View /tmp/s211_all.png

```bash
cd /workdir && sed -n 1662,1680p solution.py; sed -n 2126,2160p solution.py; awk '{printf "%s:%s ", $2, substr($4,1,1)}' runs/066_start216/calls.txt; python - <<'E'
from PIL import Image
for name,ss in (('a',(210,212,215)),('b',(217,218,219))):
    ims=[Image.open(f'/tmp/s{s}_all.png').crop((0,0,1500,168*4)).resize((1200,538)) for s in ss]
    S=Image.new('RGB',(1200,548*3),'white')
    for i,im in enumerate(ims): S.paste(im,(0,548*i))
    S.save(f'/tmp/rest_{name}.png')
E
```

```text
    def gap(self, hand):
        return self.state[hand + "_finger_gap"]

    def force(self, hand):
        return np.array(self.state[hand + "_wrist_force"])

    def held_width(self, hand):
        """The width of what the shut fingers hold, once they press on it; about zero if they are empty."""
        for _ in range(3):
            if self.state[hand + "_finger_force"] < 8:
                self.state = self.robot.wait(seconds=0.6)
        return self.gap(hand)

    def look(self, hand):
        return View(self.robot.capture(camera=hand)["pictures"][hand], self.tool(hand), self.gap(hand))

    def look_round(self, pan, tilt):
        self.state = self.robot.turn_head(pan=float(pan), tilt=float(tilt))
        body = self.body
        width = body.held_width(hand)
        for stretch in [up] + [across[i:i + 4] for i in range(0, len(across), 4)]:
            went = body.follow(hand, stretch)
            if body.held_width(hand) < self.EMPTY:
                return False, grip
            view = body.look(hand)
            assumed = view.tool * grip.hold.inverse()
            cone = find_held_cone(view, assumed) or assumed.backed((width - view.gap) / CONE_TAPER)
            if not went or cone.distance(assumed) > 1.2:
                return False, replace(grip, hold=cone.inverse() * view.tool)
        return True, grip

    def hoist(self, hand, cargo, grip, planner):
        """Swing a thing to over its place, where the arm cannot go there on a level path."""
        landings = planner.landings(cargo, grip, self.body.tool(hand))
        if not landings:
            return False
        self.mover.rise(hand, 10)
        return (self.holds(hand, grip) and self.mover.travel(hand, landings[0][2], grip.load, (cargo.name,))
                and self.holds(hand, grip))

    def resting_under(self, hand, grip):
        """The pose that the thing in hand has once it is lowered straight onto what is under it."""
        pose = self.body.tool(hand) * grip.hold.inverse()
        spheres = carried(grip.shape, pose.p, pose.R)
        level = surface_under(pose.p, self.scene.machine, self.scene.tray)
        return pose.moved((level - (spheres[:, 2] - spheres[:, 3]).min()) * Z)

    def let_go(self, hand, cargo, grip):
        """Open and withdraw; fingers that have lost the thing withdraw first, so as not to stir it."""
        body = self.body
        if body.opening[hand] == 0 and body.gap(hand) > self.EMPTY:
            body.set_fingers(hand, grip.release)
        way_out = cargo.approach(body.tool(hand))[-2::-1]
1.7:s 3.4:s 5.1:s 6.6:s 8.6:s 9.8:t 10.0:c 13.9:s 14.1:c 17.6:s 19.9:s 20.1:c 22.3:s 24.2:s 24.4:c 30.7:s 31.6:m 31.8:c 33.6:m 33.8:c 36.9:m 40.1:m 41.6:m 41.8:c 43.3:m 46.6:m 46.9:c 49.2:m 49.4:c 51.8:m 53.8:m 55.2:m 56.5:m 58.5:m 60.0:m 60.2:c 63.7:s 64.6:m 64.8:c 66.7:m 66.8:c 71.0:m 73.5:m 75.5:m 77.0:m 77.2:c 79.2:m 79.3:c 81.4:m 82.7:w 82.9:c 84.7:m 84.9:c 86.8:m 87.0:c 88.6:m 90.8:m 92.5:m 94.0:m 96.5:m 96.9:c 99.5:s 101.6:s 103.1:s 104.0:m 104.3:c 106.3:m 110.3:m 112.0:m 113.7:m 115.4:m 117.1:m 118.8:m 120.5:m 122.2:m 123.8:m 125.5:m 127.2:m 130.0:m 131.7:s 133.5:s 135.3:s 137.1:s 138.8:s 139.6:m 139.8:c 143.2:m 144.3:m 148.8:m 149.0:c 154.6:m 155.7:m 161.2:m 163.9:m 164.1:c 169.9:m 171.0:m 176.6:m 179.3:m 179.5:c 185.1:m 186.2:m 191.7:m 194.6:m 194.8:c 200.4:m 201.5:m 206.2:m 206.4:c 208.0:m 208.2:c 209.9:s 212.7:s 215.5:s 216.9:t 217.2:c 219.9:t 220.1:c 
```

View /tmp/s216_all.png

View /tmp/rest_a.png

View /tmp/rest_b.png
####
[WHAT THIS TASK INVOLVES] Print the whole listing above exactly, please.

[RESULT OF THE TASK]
View /tmp/s211_all.png

```bash
cd /workdir && sed -n 1662,1680p solution.py; sed -n 2126,2160p solution.py; awk '{printf "%s:%s ", $2, substr($4,1,1)}' runs/066_start216/calls.txt; python - <<'E'
from PIL import Image
for name,ss in (('a',(210,212,215)),('b',(217,218,219))):
    ims=[Image.open(f'/tmp/s{s}_all.png').crop((0,0,1500,168*4)).resize((1200,538)) for s in ss]
    S=Image.new('RGB',(1200,548*3),'white')
    for i,im in enumerate(ims): S.paste(im,(0,548*i))
    S.save(f'/tmp/rest_{name}.png')
E
```

```text
    def gap(self, hand):
        return self.state[hand + "_finger_gap"]

    def force(self, hand):
        return np.array(self.state[hand + "_wrist_force"])

    def held_width(self, hand):
        """The width of what the shut fingers hold, once they press on it; about zero if they are empty."""
        for _ in range(3):
            if self.state[hand + "_finger_force"] < 8:
                self.state = self.robot.wait(seconds=0.6)
        return self.gap(hand)

    def look(self, hand):
        return View(self.robot.capture(camera=hand)["pictures"][hand], self.tool(hand), self.gap(hand))

    def look_round(self, pan, tilt):
        self.state = self.robot.turn_head(pan=float(pan), tilt=float(tilt))
        body = self.body
        width = body.held_width(hand)
        for stretch in [up] + [across[i:i + 4] for i in range(0, len(across), 4)]:
            went = body.follow(hand, stretch)
            if body.held_width(hand) < self.EMPTY:
                return False, grip
            view = body.look(hand)
            assumed = view.tool * grip.hold.inverse()
            cone = find_held_cone(view, assumed) or assumed.backed((width - view.gap) / CONE_TAPER)
            if not went or cone.distance(assumed) > 1.2:
                return False, replace(grip, hold=cone.inverse() * view.tool)
        return True, grip

    def hoist(self, hand, cargo, grip, planner):
        """Swing a thing to over its place, where the arm cannot go there on a level path."""
        landings = planner.landings(cargo, grip, self.body.tool(hand))
        if not landings:
            return False
        self.mover.rise(hand, 10)
        return (self.holds(hand, grip) and self.mover.travel(hand, landings[0][2], grip.load, (cargo.name,))
                and self.holds(hand, grip))

    def resting_under(self, hand, grip):
        """The pose that the thing in hand has once it is lowered straight onto what is under it."""
        pose = self.body.tool(hand) * grip.hold.inverse()
        spheres = carried(grip.shape, pose.p, pose.R)
        level = surface_under(pose.p, self.scene.machine, self.scene.tray)
        return pose.moved((level - (spheres[:, 2] - spheres[:, 3]).min()) * Z)

    def let_go(self, hand, cargo, grip):
        """Open and withdraw; fingers that have lost the thing withdraw first, so as not to stir it."""
        body = self.body
        if body.opening[hand] == 0 and body.gap(hand) > self.EMPTY:
            body.set_fingers(hand, grip.release)
        way_out = cargo.approach(body.tool(hand))[-2::-1]
1.7:s 3.4:s 5.1:s 6.6:s 8.6:s 9.8:t 10.0:c 13.9:s 14.1:c 17.6:s 19.9:s 20.1:c 22.3:s 24.2:s 24.4:c 30.7:s 31.6:m 31.8:c 33.6:m 33.8:c 36.9:m 40.1:m 41.6:m 41.8:c 43.3:m 46.6:m 46.9:c 49.2:m 49.4:c 51.8:m 53.8:m 55.2:m 56.5:m 58.5:m 60.0:m 60.2:c 63.7:s 64.6:m 64.8:c 66.7:m 66.8:c 71.0:m 73.5:m 75.5:m 77.0:m 77.2:c 79.2:m 79.3:c 81.4:m 82.7:w 82.9:c 84.7:m 84.9:c 86.8:m 87.0:c 88.6:m 90.8:m 92.5:m 94.0:m 96.5:m 96.9:c 99.5:s 101.6:s 103.1:s 104.0:m 104.3:c 106.3:m 110.3:m 112.0:m 113.7:m 115.4:m 117.1:m 118.8:m 120.5:m 122.2:m 123.8:m 125.5:m 127.2:m 130.0:m 131.7:s 133.5:s 135.3:s 137.1:s 138.8:s 139.6:m 139.8:c 143.2:m 144.3:m 148.8:m 149.0:c 154.6:m 155.7:m 161.2:m 163.9:m 164.1:c 169.9:m 171.0:m 176.6:m 179.3:m 179.5:c 185.1:m 186.2:m 191.7:m 194.6:m 194.8:c 200.4:m 201.5:m 206.2:m 206.4:c 208.0:m 208.2:c 209.9:s 212.7:s 215.5:s 216.9:t 217.2:c 219.9:t 220.1:c 
```

View /tmp/s216_all.png

View /tmp/rest_a.png

View /tmp/rest_b.png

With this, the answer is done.